No I carried my undocumented cat straight through to security, and walked her under the metal detector in my arms when you x-rayed her bag. And although she cried like a human when the plane took off, there were three screaming children around me (as usual) who were louder than my cat so no one seemed to notice.

It wasn’t a bad experience overall, so I wasn’t prepared for what happened on the return journey to Spain.

Which was that kitty got denied.

Yeah, Spain, I had to leave my cat in freaking Italy for four days, until I could get her the aforementioned cat passport. I’m just grateful that she had a place to stay until I could return to collect her, God knows what Spanish people do with their pets when they try to return home and the foreign airport rejects them. But they probably mysteriously know they need a pet passport, unlike me, who thoroughly checked the airline website, emails, and pet requirements and found nothing indicating any paperwork needed.

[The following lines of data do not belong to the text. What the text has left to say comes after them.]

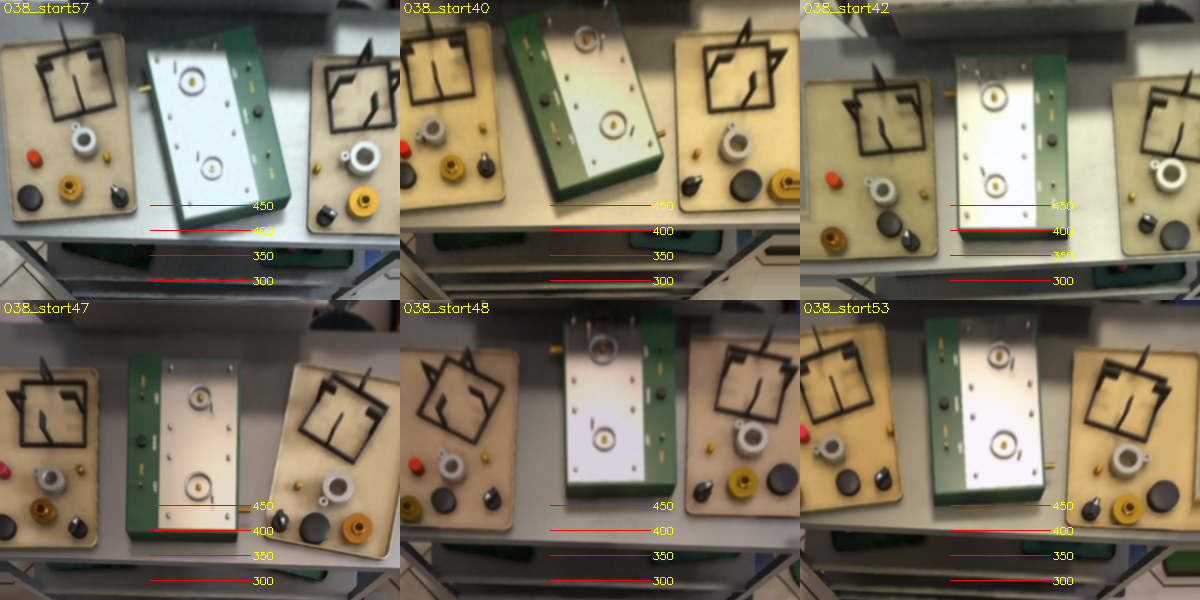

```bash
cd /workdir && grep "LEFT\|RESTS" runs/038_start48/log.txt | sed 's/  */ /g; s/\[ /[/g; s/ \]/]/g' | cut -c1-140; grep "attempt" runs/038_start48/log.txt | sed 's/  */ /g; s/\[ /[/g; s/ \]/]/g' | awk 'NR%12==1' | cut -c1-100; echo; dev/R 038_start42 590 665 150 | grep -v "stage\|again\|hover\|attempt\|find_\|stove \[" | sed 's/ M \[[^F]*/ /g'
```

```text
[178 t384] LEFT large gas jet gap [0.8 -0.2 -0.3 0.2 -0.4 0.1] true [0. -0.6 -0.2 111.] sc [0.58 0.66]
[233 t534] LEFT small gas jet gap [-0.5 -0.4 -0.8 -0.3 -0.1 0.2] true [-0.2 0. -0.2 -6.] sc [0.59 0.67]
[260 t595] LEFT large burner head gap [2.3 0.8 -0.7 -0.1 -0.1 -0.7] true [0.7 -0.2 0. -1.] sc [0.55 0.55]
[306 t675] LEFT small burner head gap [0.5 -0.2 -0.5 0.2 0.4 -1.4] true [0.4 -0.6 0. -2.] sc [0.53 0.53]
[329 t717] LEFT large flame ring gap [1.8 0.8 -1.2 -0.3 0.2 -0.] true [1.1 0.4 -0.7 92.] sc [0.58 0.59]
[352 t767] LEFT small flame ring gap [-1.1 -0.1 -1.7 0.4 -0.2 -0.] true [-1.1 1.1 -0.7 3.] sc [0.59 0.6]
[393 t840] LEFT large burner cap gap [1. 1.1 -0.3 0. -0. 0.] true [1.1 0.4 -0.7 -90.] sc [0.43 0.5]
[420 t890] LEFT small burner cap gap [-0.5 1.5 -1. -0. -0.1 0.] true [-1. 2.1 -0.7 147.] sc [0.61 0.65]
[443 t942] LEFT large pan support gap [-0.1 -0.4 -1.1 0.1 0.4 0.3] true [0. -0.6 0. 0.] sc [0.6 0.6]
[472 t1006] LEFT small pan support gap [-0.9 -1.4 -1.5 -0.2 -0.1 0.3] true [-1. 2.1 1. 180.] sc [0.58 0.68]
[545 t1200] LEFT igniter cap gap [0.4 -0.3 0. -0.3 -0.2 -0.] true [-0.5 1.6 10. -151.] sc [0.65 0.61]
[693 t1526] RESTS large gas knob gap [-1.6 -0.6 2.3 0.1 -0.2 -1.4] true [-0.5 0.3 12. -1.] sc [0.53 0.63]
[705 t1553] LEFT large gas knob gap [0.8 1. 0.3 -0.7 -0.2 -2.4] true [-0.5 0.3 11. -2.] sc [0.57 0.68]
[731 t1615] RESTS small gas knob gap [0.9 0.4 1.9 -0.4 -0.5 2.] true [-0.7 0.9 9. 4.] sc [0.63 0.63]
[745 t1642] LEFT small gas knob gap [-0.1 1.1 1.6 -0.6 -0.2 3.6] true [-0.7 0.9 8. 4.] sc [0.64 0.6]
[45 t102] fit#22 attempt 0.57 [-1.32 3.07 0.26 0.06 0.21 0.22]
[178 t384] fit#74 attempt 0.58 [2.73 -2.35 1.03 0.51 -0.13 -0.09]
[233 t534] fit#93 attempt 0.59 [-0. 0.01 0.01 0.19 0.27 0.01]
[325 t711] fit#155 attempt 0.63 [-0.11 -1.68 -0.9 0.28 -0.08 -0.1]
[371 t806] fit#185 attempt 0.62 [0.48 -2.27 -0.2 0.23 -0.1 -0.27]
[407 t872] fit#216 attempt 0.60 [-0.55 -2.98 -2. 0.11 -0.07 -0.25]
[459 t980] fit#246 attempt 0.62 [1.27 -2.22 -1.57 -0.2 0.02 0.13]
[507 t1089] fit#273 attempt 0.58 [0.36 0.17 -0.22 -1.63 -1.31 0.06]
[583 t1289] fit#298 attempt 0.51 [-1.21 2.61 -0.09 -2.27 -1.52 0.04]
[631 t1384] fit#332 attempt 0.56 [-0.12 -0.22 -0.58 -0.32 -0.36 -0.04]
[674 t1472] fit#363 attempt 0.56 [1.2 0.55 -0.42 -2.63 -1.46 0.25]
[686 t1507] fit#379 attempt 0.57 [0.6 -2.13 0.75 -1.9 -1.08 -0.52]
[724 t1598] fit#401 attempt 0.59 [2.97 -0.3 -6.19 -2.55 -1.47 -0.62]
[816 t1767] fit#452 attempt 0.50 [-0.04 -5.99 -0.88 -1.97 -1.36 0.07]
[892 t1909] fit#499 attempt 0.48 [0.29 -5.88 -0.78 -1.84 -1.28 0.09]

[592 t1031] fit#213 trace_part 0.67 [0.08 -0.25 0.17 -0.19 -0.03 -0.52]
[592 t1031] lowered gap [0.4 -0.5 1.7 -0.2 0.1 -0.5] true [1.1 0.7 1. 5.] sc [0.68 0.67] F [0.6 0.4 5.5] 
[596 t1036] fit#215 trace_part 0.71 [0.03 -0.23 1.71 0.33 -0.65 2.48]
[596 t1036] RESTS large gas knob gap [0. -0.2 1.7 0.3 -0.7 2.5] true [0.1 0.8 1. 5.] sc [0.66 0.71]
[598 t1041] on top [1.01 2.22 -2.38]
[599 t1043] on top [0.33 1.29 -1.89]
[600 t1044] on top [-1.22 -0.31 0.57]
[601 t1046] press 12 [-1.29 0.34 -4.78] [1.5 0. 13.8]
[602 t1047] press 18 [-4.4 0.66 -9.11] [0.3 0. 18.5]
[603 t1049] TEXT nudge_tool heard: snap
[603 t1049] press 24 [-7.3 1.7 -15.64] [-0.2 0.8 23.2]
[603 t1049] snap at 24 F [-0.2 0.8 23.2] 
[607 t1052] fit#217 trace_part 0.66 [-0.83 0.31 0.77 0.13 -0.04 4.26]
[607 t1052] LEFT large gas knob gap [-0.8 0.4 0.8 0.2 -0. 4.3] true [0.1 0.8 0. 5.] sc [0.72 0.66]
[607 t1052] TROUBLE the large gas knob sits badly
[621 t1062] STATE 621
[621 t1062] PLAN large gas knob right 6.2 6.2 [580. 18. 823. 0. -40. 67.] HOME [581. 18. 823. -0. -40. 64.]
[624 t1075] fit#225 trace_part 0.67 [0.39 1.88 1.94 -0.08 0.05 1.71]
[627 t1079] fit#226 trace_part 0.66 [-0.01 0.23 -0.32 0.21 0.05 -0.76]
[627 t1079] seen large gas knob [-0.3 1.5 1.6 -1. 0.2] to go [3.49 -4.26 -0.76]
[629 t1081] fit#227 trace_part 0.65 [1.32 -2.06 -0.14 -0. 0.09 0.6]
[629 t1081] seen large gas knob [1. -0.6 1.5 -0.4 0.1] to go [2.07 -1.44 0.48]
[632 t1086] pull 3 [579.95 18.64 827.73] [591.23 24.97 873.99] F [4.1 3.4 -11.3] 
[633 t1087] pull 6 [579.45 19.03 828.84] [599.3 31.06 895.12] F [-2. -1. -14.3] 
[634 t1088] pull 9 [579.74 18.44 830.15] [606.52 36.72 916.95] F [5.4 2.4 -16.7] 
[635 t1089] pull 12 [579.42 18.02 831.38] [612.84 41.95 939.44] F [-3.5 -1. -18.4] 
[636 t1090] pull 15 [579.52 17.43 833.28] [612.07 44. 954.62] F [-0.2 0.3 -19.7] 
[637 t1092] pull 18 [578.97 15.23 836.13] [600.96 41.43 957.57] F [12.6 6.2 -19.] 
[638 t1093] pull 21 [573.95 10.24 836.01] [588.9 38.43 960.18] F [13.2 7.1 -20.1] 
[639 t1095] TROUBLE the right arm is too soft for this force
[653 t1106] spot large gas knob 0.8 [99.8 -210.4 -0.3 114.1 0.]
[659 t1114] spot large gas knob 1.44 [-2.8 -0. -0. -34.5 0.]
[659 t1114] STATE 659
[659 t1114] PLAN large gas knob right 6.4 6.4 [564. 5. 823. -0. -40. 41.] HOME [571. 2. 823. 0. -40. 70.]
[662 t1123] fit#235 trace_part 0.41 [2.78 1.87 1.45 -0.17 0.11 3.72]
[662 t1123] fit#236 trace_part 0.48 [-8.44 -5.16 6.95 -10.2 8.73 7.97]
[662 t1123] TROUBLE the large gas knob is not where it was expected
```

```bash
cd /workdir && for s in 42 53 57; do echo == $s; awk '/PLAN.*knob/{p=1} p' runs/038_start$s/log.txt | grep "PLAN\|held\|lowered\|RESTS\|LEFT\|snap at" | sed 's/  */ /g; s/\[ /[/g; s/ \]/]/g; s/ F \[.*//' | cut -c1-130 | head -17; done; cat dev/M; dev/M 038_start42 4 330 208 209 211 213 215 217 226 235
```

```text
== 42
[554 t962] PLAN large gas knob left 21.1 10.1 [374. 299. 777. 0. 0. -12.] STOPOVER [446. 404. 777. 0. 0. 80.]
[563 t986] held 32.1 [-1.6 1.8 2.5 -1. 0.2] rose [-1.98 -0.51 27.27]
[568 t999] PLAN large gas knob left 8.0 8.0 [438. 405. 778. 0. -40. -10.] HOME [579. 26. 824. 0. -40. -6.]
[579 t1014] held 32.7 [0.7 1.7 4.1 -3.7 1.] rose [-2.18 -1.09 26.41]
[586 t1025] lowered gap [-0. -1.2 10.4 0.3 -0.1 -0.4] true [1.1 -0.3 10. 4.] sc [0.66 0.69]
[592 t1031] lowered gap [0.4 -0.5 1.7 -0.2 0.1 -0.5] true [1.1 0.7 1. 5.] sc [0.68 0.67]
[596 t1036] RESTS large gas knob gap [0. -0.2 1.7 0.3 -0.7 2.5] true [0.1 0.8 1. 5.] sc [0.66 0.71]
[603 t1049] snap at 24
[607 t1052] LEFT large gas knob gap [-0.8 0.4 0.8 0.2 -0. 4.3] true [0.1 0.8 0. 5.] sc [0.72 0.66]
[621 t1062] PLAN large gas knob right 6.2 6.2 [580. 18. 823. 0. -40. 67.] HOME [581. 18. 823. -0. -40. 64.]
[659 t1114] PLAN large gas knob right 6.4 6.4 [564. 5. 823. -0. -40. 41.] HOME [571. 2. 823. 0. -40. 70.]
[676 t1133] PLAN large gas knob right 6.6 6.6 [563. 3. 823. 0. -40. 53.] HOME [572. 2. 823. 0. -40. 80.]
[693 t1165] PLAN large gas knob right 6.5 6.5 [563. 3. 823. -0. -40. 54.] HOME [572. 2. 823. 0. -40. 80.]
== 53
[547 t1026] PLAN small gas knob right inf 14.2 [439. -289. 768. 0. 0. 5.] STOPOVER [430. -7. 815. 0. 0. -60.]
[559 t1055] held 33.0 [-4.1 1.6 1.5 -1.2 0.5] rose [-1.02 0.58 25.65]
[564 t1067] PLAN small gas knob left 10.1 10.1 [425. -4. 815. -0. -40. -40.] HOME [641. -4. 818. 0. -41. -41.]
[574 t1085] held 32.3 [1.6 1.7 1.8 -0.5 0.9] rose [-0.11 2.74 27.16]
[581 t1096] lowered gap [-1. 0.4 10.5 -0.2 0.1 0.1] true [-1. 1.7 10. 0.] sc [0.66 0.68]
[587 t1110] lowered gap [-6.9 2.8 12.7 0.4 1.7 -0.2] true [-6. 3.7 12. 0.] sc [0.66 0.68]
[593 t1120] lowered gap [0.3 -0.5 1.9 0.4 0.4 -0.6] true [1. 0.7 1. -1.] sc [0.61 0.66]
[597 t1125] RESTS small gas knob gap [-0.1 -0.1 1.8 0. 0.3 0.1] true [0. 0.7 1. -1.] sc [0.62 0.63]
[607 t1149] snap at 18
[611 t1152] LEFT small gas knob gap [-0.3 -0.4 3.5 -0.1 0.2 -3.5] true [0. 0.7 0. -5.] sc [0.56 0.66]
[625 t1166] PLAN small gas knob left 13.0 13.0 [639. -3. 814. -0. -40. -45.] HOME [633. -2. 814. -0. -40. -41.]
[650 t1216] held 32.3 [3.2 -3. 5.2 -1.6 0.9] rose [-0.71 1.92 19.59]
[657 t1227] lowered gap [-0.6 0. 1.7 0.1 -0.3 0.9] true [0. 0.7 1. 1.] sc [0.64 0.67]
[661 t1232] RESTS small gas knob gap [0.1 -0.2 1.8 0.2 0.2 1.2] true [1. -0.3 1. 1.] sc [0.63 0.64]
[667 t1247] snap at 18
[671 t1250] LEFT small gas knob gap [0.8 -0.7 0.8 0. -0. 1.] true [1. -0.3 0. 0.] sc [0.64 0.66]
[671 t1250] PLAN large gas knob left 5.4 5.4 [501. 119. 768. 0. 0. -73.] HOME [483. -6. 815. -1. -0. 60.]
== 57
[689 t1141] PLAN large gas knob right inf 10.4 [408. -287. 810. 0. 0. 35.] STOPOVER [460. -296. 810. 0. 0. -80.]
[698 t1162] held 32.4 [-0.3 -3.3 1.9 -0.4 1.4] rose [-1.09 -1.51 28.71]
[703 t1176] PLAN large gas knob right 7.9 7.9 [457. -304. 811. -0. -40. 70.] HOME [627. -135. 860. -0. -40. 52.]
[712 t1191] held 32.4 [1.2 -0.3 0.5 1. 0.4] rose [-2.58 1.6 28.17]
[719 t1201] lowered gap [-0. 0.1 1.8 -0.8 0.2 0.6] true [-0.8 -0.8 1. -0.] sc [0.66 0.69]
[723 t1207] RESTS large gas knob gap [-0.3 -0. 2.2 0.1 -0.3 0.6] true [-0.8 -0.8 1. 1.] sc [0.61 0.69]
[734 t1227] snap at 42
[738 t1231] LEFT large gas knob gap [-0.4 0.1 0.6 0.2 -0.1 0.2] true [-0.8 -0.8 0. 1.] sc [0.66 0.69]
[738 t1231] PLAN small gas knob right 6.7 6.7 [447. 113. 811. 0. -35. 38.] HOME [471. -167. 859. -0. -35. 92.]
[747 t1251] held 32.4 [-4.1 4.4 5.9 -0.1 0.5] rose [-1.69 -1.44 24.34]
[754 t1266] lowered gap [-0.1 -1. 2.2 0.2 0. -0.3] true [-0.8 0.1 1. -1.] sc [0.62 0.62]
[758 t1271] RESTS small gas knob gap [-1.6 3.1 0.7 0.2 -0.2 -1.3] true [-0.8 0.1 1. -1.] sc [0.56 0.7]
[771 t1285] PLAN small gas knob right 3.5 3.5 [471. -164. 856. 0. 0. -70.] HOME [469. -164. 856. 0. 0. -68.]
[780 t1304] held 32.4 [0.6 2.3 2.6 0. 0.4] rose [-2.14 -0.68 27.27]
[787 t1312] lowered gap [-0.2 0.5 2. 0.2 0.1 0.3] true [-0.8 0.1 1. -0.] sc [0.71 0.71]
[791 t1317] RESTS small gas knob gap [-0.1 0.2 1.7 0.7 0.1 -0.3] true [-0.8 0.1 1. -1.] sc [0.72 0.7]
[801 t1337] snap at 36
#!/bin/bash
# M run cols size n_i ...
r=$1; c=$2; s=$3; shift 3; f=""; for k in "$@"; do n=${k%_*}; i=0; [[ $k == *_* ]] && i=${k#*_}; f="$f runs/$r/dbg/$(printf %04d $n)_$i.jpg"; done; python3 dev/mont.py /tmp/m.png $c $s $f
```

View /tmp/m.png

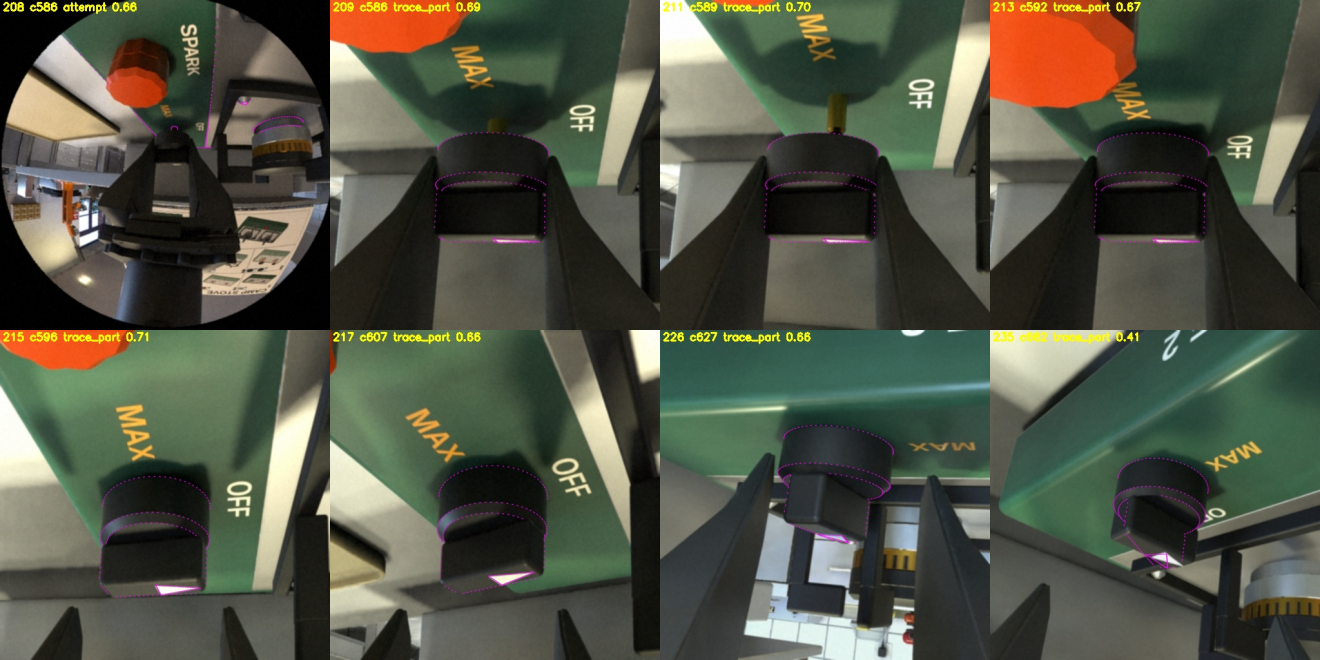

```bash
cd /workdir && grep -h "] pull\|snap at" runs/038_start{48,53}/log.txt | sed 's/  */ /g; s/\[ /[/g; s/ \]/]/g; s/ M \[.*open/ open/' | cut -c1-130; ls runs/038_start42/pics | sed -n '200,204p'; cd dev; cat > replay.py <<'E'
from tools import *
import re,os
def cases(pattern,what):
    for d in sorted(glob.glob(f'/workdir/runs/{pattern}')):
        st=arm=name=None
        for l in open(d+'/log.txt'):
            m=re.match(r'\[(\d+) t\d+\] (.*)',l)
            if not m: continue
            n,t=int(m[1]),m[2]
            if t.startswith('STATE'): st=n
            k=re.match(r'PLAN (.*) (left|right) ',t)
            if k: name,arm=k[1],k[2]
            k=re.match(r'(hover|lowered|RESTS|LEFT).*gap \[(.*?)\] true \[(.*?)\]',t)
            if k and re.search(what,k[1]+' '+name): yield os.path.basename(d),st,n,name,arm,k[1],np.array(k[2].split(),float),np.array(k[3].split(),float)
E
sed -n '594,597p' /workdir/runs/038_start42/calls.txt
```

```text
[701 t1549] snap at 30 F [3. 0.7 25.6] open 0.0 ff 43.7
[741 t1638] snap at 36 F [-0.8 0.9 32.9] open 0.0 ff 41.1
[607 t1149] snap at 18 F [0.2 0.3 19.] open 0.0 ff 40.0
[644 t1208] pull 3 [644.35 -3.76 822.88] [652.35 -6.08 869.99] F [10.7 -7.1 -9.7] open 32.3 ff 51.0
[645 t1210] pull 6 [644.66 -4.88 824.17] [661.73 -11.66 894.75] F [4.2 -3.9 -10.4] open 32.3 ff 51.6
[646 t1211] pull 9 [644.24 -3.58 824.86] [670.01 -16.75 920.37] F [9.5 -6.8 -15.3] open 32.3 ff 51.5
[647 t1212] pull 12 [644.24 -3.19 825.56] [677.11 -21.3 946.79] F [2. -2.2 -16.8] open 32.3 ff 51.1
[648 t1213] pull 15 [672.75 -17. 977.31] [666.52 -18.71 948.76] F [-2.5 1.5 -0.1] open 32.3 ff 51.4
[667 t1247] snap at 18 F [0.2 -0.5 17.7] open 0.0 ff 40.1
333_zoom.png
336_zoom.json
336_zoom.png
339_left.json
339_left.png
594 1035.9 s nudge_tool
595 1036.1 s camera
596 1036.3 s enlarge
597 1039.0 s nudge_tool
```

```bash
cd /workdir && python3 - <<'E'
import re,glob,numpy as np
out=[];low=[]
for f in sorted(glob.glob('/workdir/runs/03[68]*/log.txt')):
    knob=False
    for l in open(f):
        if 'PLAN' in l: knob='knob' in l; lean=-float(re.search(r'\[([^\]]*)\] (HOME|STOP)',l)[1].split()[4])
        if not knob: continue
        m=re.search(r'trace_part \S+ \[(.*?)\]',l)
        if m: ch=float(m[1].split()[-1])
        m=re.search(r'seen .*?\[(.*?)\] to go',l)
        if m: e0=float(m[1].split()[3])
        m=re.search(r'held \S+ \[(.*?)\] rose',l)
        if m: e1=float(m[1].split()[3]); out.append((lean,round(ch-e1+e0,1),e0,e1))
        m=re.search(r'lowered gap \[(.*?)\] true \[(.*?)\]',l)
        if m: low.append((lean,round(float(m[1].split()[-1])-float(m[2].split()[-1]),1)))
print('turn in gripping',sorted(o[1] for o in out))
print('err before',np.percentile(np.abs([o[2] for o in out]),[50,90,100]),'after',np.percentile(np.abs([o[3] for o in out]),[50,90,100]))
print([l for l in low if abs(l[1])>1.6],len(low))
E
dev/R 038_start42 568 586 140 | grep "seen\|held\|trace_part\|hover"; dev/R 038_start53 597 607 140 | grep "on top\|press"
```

On the one hand, your leniency is convenient: I mean getting the cat passport was astonishingly easy-The vet positively enjoyed doing all the backdating and information padding the passport required to validate her return. On the other hand,  it cost me a lot of money and time to retrieve kitty. Arranging her delivery, traveling back and forth, waiting in airports. And kitty showed up at the Italian airport rather traumatized due to the driver delivering her being incapable of conducting a car gently, so it really made the trip back here nerve wracking.

I’m not mad, Spain. In fact I wish Italy were more like you. All I am asking is that you try a little harder to keep me informed, OK?

Now let’s hug it out.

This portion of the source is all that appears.